Immunotherapy: A bright future for cancer treatment
MANILA, Philippines — In the past, the diagnosis of late-stage cancer for a patient invariably meant long periods of chemotherapy — a treatment that is just a little less deadly than the disease itself.
Recently, however, a new mode of therapy promises a better option with little side effects and much improved prospects for complete recovery and extension of life.
The treatment is called targeted immunotherapy, and drugs in this category have been successfully used in the United States since 2014 for the treatment of various advanced cancers.
The promise of immunotherapy is now a reality for Filipinos with the recent approval by the Philippine Food and Drug Administration (FDA) of a landmark drug called pembrolizumab as first-line treatment for non-small cell lung cancer (NSCLC), a specific type of lung malignancy.
Oncology expert Prof. Byoung-Chul Cho, MD from the Yonsei University College of Medicine in South Korea was recently in Manila to explain the efficacy and unparalleled benefits of pembrolizumab to medical specialists invited to a symposium organized by MSD in the Philippines, the distributor of the drug.
As we all learned in school, the immune system keeps us well by identifying and destroying cells inside our body that can cause sickness. One of the main ways the immune system does this is with T cells.
T cells are like security guards of the body. They hunt down and destroy harmful bacteria, viruses, and other enemies of the body. On the other hand, cancer cells are normal body cells that have mutated — they are like friends that have become enemies. Because cancer cells no longer look like normal cells, T cells are supposed to find and destroy them. And yet, there are times when T cells do not do this. “Cancer cells are very good at making themselves look like a friend by expressing PD-L1,” explains Dr. Cho.
PD-L1 is a protein that cancer cells express when they meet T cells. Some T cells have a “weak spot” called the PD1 surface receptor. When a cancer cell expressing PD-L1 meets a T cell with a PD1 receptor, the cancer cell uses its PD-L1 to attach to the T cell using the PD1 pathway. Once the cancer cell is attached to the T cell, the latter is no longer able to identify the cancer cell as an enemy. And so the cancer is able to safely multiply and spread.
Targeted immunotherapy such as pembrolizumab “takes the brakes off” of T cells in battling cancer cells, in the words of Dr. Cho. By blocking the interaction between PD-L1 from the cancer cell and PD1 in the T cell, the cancer cell—now unable to attach to the T cell—can no longer hide its true evil identity.
As a targeted immunotherapy drug, pembrolizumab boosts and maximizes one of the most important functions of the immune system — memory. “Once the immune system is able to recognize a tumor cell, the T cell transforms into a memory T cell, and it acts against the tumor cell forever,” reveals Dr. Cho.

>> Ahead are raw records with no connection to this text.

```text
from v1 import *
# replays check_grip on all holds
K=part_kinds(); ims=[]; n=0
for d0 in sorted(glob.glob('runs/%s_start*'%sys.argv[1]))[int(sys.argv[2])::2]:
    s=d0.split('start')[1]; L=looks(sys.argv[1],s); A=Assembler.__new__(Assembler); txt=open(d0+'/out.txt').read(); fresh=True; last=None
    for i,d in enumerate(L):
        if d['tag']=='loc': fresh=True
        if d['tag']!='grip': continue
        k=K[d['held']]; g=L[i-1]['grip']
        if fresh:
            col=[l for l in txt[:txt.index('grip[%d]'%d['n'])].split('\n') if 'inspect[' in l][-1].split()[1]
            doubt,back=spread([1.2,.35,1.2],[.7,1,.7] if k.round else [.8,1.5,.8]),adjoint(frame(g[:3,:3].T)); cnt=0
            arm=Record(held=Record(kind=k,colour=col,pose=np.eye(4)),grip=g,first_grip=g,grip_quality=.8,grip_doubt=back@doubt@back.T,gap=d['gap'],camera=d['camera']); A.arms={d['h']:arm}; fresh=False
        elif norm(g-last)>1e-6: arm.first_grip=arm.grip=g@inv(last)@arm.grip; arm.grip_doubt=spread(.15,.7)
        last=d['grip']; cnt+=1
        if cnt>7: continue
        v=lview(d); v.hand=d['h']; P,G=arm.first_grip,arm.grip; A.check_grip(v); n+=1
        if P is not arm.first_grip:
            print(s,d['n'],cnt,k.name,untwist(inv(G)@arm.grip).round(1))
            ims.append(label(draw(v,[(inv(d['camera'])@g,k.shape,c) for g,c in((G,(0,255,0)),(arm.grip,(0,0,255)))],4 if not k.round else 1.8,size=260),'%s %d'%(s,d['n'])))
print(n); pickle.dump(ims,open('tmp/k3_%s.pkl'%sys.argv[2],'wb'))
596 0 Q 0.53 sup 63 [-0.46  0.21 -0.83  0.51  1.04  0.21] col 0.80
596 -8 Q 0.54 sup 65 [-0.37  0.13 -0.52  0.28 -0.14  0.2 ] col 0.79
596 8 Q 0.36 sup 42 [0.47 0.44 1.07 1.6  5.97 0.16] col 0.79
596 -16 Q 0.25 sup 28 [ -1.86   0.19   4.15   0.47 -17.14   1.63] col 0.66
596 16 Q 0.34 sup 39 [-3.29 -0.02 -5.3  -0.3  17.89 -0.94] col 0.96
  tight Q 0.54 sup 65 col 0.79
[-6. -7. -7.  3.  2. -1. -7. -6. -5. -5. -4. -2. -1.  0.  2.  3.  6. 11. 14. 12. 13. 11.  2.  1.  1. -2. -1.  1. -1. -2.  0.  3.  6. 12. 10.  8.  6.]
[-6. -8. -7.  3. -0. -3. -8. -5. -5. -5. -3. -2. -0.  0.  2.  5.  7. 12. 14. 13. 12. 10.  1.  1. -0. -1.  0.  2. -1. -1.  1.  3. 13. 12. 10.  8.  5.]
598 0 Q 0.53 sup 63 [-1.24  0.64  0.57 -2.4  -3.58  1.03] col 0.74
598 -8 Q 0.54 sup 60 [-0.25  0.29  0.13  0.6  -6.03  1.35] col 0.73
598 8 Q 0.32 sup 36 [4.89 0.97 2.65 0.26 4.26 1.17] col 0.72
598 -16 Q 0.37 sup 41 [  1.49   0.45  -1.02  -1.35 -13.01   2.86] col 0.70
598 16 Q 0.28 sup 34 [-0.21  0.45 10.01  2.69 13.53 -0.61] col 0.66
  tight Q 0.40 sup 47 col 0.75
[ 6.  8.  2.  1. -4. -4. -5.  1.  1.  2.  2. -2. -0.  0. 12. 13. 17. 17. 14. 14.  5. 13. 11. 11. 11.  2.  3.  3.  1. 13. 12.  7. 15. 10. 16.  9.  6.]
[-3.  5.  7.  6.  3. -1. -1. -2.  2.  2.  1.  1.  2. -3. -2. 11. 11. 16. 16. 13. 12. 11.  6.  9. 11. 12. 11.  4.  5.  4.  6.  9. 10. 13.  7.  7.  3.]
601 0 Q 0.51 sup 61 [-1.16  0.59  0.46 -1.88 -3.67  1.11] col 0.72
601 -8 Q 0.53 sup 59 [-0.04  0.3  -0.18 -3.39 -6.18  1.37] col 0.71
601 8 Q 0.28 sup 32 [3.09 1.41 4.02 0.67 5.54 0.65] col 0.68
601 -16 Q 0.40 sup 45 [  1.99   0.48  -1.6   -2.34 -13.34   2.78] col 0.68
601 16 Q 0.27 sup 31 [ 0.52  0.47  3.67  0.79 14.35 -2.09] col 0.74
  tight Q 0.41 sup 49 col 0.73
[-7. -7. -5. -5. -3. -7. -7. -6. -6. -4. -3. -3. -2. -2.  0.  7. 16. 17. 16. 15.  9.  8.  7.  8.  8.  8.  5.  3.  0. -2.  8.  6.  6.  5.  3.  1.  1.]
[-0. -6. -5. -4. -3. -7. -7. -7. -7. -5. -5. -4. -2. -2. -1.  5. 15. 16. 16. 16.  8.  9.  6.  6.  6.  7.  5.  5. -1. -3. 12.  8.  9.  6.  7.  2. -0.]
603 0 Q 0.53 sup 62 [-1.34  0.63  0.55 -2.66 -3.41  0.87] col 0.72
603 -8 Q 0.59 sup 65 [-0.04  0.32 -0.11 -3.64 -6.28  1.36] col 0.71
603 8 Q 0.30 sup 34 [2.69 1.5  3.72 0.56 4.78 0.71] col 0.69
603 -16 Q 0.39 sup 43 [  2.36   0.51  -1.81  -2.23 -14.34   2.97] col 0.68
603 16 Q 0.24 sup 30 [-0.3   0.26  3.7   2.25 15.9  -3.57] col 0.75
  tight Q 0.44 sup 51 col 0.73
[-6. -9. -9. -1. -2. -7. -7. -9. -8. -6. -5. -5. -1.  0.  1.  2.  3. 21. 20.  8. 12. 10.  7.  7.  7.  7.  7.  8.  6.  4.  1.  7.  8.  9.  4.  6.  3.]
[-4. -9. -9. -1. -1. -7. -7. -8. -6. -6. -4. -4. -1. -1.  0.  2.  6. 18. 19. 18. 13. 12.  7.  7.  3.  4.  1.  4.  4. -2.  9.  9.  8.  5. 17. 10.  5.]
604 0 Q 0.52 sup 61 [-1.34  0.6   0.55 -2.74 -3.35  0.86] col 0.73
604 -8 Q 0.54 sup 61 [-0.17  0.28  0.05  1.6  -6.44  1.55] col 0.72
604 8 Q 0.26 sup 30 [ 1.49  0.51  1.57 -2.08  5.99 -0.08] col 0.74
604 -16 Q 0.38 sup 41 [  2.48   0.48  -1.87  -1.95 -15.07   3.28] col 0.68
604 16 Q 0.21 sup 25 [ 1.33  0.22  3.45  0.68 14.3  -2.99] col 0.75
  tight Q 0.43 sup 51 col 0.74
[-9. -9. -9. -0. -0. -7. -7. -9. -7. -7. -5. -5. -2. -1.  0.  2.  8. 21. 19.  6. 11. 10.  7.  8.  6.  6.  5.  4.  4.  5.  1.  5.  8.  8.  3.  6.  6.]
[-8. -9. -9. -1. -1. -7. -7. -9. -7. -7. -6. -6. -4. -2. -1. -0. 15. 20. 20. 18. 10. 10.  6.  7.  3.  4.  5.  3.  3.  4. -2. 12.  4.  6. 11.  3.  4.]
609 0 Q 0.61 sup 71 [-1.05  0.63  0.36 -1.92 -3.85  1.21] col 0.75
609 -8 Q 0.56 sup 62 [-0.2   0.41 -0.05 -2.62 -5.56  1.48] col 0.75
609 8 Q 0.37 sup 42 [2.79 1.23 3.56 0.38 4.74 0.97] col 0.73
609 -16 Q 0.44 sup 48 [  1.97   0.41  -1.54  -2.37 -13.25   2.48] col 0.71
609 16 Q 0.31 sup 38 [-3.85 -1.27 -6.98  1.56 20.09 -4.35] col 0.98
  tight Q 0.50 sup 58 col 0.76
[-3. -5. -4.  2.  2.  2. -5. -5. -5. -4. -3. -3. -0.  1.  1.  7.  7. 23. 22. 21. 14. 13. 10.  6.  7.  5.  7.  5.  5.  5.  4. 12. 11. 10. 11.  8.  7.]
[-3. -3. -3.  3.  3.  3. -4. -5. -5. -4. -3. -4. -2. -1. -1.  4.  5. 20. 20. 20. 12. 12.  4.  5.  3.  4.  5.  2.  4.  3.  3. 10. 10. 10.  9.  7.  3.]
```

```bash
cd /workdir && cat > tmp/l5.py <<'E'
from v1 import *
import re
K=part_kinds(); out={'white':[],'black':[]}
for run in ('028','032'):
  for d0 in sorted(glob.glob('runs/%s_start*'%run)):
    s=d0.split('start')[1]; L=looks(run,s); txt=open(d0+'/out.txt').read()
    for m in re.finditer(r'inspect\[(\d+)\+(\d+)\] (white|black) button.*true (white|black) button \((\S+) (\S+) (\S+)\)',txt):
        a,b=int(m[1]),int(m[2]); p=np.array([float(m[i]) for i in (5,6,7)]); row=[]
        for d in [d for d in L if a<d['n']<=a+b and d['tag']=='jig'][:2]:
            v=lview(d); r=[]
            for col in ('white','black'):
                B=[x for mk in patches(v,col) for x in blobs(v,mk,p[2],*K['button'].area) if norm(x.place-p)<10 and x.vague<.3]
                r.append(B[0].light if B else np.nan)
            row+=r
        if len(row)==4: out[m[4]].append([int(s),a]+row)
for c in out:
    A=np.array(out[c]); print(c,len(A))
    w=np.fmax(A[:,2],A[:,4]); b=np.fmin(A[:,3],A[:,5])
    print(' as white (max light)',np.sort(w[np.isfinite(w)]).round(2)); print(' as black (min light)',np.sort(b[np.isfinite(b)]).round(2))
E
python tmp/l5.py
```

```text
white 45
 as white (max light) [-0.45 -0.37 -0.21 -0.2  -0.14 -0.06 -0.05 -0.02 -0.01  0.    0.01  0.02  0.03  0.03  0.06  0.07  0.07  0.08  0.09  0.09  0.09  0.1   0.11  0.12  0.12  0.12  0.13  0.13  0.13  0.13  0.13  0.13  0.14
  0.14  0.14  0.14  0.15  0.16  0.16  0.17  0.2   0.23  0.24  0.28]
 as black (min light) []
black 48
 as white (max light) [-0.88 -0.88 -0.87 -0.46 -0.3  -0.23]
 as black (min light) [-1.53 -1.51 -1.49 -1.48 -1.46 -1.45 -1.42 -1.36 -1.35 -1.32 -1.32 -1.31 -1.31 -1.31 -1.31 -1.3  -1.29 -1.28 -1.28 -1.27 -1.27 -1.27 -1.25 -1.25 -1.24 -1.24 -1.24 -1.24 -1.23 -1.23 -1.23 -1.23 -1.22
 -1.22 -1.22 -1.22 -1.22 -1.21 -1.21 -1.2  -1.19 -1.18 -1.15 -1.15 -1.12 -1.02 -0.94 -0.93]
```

The result is nothing less than a breakthrough in the field of cancer treatment. “When we used chemotherapy, the duration of response in cancer patients was usually less than five months. With targeted chemotherapy, it was less than a year. But for targeted immunotherapy, we have seen studies where 30 percent of the patients showed response durations of more than two years,” emphasized Dr. Cho.
Dr. Cho has personally witnessed the efficacy of targeted immunotherapy in his own clinical practice: “I had a patient, around 50 years old, male, and a smoker. He participated in the clinical study of pembrolizumab, so he received treatment for two years. Based on the study protocol, we stopped giving him the drug after two years. But several months later, he was still very well, without any tumor relapse.”
Dr. Cho noted that had this been a targeted chemotherapy regimen, they would have expected to see tumor relapse within two to three months. “That is the glory of targeted immunotherapy. We are learning to utilize the memory function of the immune system,” he enthused.
“In some advanced-stage NSCLC, the only therapeutic option that gives the patient long-term survival is targeted immunotherapy,” asserts Dr. Cho.
One important factor in assessing whether an NSCLC patient will be responsive to pembrolizumab is the patient’s level of PD-L1 expression.
Other cancers, such as advanced melanoma, have been shown to be responsive to the drug regardless of PD-L1 expression. But in the case of NSCLC, researchers have found that the best response is seen among patients with more than 50 percent of tumor cells expressing PD-L1. This is around one-third of patients.
“We still need to do more studies to understand why PD-L1 is important for some cancers but not for others,” remarks Dr. Cho.
When a patient with NSCLC meets the criteria for targeted immunotherapy treatment, Dr. Cho has no hesitations recommending it. “The serious adverse effects of targeted immunotherapy are just one-third to one-fourth that of chemotherapy,” he points out.
He notes that previous studies of melanoma treated with chemotherapy showed patients living for only six to eight months. But among melanoma patients treated with targeted immunotherapy, 20 to 30 percent of them lived for more than 10 years.
If the same results are eventually seen in clinical studies with NSCLC, “it would be a dream come true,” Dr. Cho concludes.